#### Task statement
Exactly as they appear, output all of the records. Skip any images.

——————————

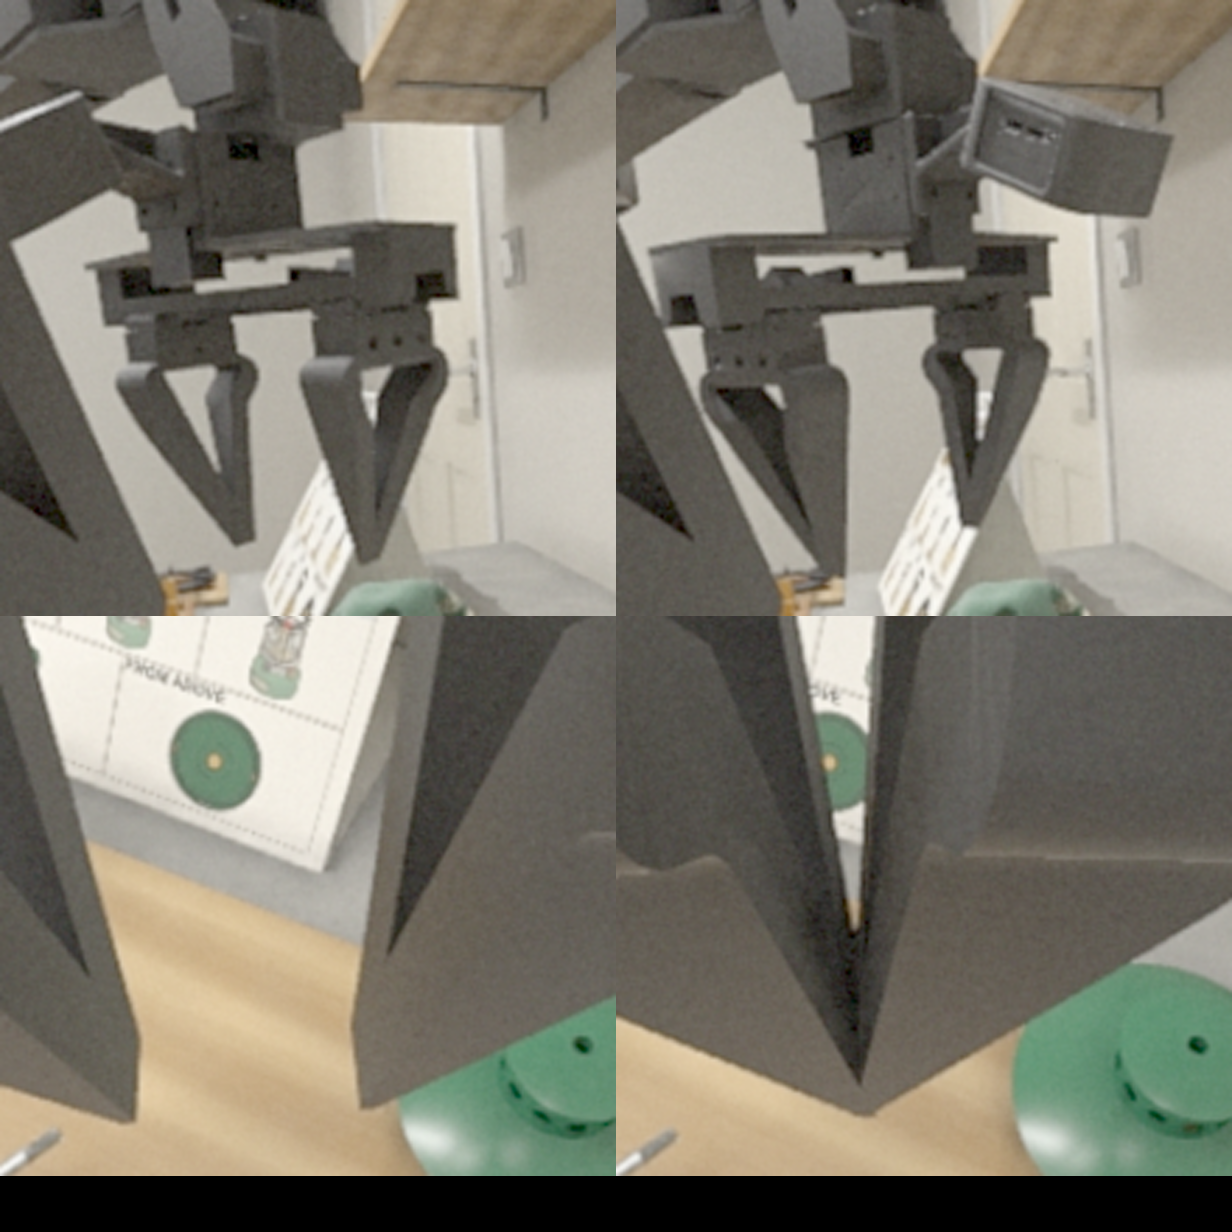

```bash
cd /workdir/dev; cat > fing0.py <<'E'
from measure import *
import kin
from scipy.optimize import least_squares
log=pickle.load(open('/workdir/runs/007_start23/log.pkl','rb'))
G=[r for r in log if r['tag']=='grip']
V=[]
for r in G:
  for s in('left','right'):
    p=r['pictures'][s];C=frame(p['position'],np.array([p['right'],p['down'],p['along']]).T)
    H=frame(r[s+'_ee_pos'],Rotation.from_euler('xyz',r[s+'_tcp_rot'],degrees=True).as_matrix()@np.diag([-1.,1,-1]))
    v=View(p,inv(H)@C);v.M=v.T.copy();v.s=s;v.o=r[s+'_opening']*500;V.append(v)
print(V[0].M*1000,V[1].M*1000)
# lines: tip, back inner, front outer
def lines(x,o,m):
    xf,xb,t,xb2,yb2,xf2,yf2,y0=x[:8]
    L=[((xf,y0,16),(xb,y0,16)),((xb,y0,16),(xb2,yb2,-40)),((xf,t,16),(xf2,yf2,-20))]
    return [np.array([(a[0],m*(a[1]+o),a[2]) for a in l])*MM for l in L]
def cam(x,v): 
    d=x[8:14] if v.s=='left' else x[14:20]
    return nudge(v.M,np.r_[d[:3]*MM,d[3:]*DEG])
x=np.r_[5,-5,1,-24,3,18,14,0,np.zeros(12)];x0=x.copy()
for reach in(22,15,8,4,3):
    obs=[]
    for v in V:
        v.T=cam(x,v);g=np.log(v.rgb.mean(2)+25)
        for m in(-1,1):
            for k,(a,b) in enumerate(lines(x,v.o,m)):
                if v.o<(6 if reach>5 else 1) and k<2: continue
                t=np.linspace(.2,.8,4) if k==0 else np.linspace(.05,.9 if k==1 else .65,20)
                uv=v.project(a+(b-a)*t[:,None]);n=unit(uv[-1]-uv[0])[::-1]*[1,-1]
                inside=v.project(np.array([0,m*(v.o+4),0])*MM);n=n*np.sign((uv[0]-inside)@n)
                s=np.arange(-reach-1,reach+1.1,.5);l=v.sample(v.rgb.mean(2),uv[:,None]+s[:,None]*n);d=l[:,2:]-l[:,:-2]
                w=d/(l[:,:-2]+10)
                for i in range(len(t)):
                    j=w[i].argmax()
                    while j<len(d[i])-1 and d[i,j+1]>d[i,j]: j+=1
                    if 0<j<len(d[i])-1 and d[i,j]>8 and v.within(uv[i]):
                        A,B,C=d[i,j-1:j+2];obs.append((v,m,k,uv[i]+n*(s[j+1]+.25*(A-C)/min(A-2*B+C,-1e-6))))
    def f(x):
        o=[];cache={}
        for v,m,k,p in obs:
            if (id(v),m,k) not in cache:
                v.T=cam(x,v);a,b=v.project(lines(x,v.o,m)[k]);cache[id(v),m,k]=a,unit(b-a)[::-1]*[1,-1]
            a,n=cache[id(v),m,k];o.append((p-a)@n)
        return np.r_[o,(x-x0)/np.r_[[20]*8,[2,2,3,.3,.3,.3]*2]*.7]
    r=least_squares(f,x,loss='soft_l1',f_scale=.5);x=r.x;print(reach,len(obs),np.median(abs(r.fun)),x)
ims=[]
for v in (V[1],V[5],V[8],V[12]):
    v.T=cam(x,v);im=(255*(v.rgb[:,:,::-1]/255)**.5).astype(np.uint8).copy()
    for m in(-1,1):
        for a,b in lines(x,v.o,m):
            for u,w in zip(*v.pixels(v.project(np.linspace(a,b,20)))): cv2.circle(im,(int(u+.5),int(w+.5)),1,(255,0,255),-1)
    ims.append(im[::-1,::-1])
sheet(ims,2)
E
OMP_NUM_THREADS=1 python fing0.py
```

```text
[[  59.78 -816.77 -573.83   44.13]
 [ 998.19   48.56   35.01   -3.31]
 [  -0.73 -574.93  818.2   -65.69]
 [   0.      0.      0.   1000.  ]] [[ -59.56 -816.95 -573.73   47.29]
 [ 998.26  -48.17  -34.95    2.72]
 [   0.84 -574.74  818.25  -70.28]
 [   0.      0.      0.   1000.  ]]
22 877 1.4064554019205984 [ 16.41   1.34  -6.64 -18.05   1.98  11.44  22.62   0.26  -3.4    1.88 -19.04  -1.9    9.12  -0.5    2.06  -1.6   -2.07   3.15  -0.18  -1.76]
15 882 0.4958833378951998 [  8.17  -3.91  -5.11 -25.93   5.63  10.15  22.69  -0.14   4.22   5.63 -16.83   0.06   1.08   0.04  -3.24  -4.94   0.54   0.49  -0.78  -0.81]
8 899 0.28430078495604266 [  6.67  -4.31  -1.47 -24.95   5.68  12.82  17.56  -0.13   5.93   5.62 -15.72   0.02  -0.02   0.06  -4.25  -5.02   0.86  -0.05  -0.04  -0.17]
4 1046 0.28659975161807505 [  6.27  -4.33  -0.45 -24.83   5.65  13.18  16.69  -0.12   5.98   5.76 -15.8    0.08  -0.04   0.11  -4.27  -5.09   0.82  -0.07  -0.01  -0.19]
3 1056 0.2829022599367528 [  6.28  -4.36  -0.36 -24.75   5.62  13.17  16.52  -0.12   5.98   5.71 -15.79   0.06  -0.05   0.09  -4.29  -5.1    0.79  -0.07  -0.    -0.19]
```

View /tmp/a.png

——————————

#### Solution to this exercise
```bash
cd /workdir/dev; cat > fing0.py <<'E'
from measure import *
import kin
from scipy.optimize import least_squares
log=pickle.load(open('/workdir/runs/007_start23/log.pkl','rb'))
G=[r for r in log if r['tag']=='grip']
V=[]
for r in G:
  for s in('left','right'):
    p=r['pictures'][s];C=frame(p['position'],np.array([p['right'],p['down'],p['along']]).T)
    H=frame(r[s+'_ee_pos'],Rotation.from_euler('xyz',r[s+'_tcp_rot'],degrees=True).as_matrix()@np.diag([-1.,1,-1]))
    v=View(p,inv(H)@C);v.M=v.T.copy();v.s=s;v.o=r[s+'_opening']*500;V.append(v)
print(V[0].M*1000,V[1].M*1000)
# lines: tip, back inner, front outer
def lines(x,o,m):
    xf,xb,t,xb2,yb2,xf2,yf2,y0=x[:8]
    L=[((xf,y0,16),(xb,y0,16)),((xb,y0,16),(xb2,yb2,-40)),((xf,t,16),(xf2,yf2,-20))]
    return [np.array([(a[0],m*(a[1]+o),a[2]) for a in l])*MM for l in L]
def cam(x,v): 
    d=x[8:14] if v.s=='left' else x[14:20]
    return nudge(v.M,np.r_[d[:3]*MM,d[3:]*DEG])
x=np.r_[5,-5,1,-24,3,18,14,0,np.zeros(12)];x0=x.copy()
for reach in(22,15,8,4,3):
    obs=[]
    for v in V:
        v.T=cam(x,v);g=np.log(v.rgb.mean(2)+25)
        for m in(-1,1):
            for k,(a,b) in enumerate(lines(x,v.o,m)):
                if v.o<(6 if reach>5 else 1) and k<2: continue
                t=np.linspace(.2,.8,4) if k==0 else np.linspace(.05,.9 if k==1 else .65,20)
                uv=v.project(a+(b-a)*t[:,None]);n=unit(uv[-1]-uv[0])[::-1]*[1,-1]
                inside=v.project(np.array([0,m*(v.o+4),0])*MM);n=n*np.sign((uv[0]-inside)@n)
                s=np.arange(-reach-1,reach+1.1,.5);l=v.sample(v.rgb.mean(2),uv[:,None]+s[:,None]*n);d=l[:,2:]-l[:,:-2]
                w=d/(l[:,:-2]+10)
                for i in range(len(t)):
                    j=w[i].argmax()
                    while j<len(d[i])-1 and d[i,j+1]>d[i,j]: j+=1
                    if 0<j<len(d[i])-1 and d[i,j]>8 and v.within(uv[i]):
                        A,B,C=d[i,j-1:j+2];obs.append((v,m,k,uv[i]+n*(s[j+1]+.25*(A-C)/min(A-2*B+C,-1e-6))))
    def f(x):
        o=[];cache={}
        for v,m,k,p in obs:
            if (id(v),m,k) not in cache:
                v.T=cam(x,v);a,b=v.project(lines(x,v.o,m)[k]);cache[id(v),m,k]=a,unit(b-a)[::-1]*[1,-1]
            a,n=cache[id(v),m,k];o.append((p-a)@n)
        return np.r_[o,(x-x0)/np.r_[[20]*8,[2,2,3,.3,.3,.3]*2]*.7]
    r=least_squares(f,x,loss='soft_l1',f_scale=.5);x=r.x;print(reach,len(obs),np.median(abs(r.fun)),x)
ims=[]
for v in (V[1],V[5],V[8],V[12]):
    v.T=cam(x,v);im=(255*(v.rgb[:,:,::-1]/255)**.5).astype(np.uint8).copy()
    for m in(-1,1):
        for a,b in lines(x,v.o,m):
            for u,w in zip(*v.pixels(v.project(np.linspace(a,b,20)))): cv2.circle(im,(int(u+.5),int(w+.5)),1,(255,0,255),-1)
    ims.append(im[::-1,::-1])
sheet(ims,2)
E
OMP_NUM_THREADS=1 python fing0.py
```

```text
[[  59.78 -816.77 -573.83   44.13]
 [ 998.19   48.56   35.01   -3.31]
 [  -0.73 -574.93  818.2   -65.69]
 [   0.      0.      0.   1000.  ]] [[ -59.56 -816.95 -573.73   47.29]
 [ 998.26  -48.17  -34.95    2.72]
 [   0.84 -574.74  818.25  -70.28]
 [   0.      0.      0.   1000.  ]]
22 877 1.4064554019205984 [ 16.41   1.34  -6.64 -18.05   1.98  11.44  22.62   0.26  -3.4    1.88 -19.04  -1.9    9.12  -0.5    2.06  -1.6   -2.07   3.15  -0.18  -1.76]
15 882 0.4958833378951998 [  8.17  -3.91  -5.11 -25.93   5.63  10.15  22.69  -0.14   4.22   5.63 -16.83   0.06   1.08   0.04  -3.24  -4.94   0.54   0.49  -0.78  -0.81]
8 899 0.28430078495604266 [  6.67  -4.31  -1.47 -24.95   5.68  12.82  17.56  -0.13   5.93   5.62 -15.72   0.02  -0.02   0.06  -4.25  -5.02   0.86  -0.05  -0.04  -0.17]
4 1046 0.28659975161807505 [  6.27  -4.33  -0.45 -24.83   5.65  13.18  16.69  -0.12   5.98   5.76 -15.8    0.08  -0.04   0.11  -4.27  -5.09   0.82  -0.07  -0.01  -0.19]
3 1056 0.2829022599367528 [  6.28  -4.36  -0.36 -24.75   5.62  13.17  16.52  -0.12   5.98   5.71 -15.79   0.06  -0.05   0.09  -4.29  -5.1    0.79  -0.07  -0.    -0.19]
```

View /tmp/a.png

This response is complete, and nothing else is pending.